There were no test item related changes in the weights (absolute and relative to body or brain weights) of brain, testes and epididymides of male animals at any dose level. Non-statistically significant changes in spleen weights were observed in male animals at 40, 120 and 350 mg/kg bw/day and in female animals at 350 mg/kg bw/day; they were considered to be of little or no biological relevance. The examined organ weights of animals selected for toxicity examinations were comparable in the control and 40, 120 and 350 mg/kg bw/day groups at the end of the treatment period. Histopathological examinations revealed test item related minimal centrilobular vacuolation in the hepatocytes – sign of hepatic lipidosis – in male animals at 350 mg/kg bw/day. Hepatic lipidosis is considered as a slight reversible liver injury in connection with a disturbance of energy metabolism of affected hepatocytes. There were no histological patterns of hematopoietic (erythroid or myeloid) hyperplasia in the splenic tissues or in the livers of animals in accordance with organ weight changes.

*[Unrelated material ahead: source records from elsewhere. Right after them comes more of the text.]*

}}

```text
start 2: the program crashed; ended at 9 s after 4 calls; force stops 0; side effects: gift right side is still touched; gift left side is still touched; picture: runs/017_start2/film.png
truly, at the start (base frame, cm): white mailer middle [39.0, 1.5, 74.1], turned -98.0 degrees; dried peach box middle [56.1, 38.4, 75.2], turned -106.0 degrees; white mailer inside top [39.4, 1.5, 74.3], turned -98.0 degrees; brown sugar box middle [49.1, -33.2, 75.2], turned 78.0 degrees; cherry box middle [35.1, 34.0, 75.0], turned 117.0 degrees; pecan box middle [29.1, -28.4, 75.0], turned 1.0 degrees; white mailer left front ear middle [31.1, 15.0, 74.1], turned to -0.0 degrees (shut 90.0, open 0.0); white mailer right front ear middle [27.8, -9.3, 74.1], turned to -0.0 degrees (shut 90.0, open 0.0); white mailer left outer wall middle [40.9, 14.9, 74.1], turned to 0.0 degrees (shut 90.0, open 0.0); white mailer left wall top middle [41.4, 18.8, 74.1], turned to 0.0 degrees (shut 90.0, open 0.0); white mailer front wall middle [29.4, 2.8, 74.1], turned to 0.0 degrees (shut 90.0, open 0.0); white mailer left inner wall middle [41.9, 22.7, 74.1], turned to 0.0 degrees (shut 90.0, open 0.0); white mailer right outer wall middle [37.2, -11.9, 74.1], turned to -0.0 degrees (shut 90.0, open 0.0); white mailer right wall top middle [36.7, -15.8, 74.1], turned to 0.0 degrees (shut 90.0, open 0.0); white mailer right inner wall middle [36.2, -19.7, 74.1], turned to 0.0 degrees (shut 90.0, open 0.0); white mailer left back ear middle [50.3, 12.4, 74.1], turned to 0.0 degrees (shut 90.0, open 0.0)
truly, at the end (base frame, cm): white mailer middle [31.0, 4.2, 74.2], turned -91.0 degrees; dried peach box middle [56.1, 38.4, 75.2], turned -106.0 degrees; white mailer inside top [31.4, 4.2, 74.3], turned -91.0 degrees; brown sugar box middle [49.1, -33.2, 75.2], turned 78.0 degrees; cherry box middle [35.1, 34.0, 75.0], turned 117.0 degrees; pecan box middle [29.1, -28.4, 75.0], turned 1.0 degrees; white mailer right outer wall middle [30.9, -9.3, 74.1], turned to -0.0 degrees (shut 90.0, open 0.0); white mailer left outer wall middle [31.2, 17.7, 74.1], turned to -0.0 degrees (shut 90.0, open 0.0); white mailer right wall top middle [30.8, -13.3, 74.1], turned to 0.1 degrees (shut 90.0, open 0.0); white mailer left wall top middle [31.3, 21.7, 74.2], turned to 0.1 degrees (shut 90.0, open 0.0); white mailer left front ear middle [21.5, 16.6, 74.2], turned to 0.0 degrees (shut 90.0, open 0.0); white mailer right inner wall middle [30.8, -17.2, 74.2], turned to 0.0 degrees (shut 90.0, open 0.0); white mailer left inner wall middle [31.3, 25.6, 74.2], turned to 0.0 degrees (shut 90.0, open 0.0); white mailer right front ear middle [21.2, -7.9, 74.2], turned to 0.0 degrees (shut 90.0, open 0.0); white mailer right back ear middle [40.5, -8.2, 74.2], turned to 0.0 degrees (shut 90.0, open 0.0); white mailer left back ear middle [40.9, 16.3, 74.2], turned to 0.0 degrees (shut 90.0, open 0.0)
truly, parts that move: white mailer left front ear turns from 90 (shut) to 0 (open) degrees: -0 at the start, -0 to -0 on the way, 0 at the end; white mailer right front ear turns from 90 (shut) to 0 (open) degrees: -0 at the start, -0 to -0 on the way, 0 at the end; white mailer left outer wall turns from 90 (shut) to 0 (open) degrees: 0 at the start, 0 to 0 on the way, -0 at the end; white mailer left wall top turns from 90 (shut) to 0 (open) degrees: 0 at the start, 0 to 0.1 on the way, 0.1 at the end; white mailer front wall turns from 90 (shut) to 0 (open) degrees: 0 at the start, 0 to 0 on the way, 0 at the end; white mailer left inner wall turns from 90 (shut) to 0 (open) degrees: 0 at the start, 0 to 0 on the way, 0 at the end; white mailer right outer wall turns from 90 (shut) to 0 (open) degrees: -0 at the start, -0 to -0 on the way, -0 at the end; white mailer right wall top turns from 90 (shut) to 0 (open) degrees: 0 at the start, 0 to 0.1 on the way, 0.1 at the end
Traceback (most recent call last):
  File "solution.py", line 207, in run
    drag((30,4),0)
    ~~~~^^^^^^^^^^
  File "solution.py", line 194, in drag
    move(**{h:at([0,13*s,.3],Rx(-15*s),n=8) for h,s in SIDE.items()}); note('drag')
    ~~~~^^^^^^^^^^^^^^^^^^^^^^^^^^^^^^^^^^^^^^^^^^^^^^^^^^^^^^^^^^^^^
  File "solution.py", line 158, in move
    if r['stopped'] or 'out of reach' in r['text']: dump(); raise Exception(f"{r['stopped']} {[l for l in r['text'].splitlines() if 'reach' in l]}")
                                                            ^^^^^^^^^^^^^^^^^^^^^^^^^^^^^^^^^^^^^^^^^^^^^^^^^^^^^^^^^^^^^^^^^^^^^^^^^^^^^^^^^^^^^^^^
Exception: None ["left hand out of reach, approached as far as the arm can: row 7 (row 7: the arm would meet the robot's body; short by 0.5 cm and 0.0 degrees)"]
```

Based on the new study outcomes, the dose level of 350 mg/kg bw/day can be considered as an appropriate No Observed Adverse Effect Level.

Justification for classification or non-classification

According to the CLP Regulation (EC) No 1272/2008, 3.9 Specific target organ toxicity - repeated exposure section, substances are classified as specific target organ toxicants following repeated exposure by the use of expert judgement, on the basis of the weight of all evidence available, including the use of recommended guidance values, which take into account the duration of exposure and the dose/concentration, which produced the effect(s), and are placed in one of two categories, depending upon the nature and severity of the effect(s) observed.

In order to help reach a decision about whether a substance shall be classified or not, and to what degree it shall be classified (Category 1 or Category 2), dose/concentration ‘guidance values’ are provided for consideration of the dose/concentration which has been shown to produce significant health effects. The guidance values refer to effects seen in a standard 90-day toxicity study conducted in rats. Nevertheless, they can be used as a basis to extrapolate equivalent guidance values for toxicity studies of greater or lesser duration (the assessment shall be done on a case-by-case basis). For example, for 28-day study the guidance values are increased by a factor of three, thus the limit for sub-acute studies should be 300 mg/kg bw/day.

Based on results obtained in the available subacute Combined Repeated Dose Toxicity Study with the Reproduction/Developmental Toxicity Screening Test performed on rats dosed by oral route, the substance does not produce significant effects up to the dosage of 350 mg/kg bw/day, which can be considered as the No Observed Adverse Effect Level.

In conclusion, the substance does not meet the criteria to be classified for specific target organ toxicity after repeated exposure, according to the CLP Regulation (EC) 1272/2008.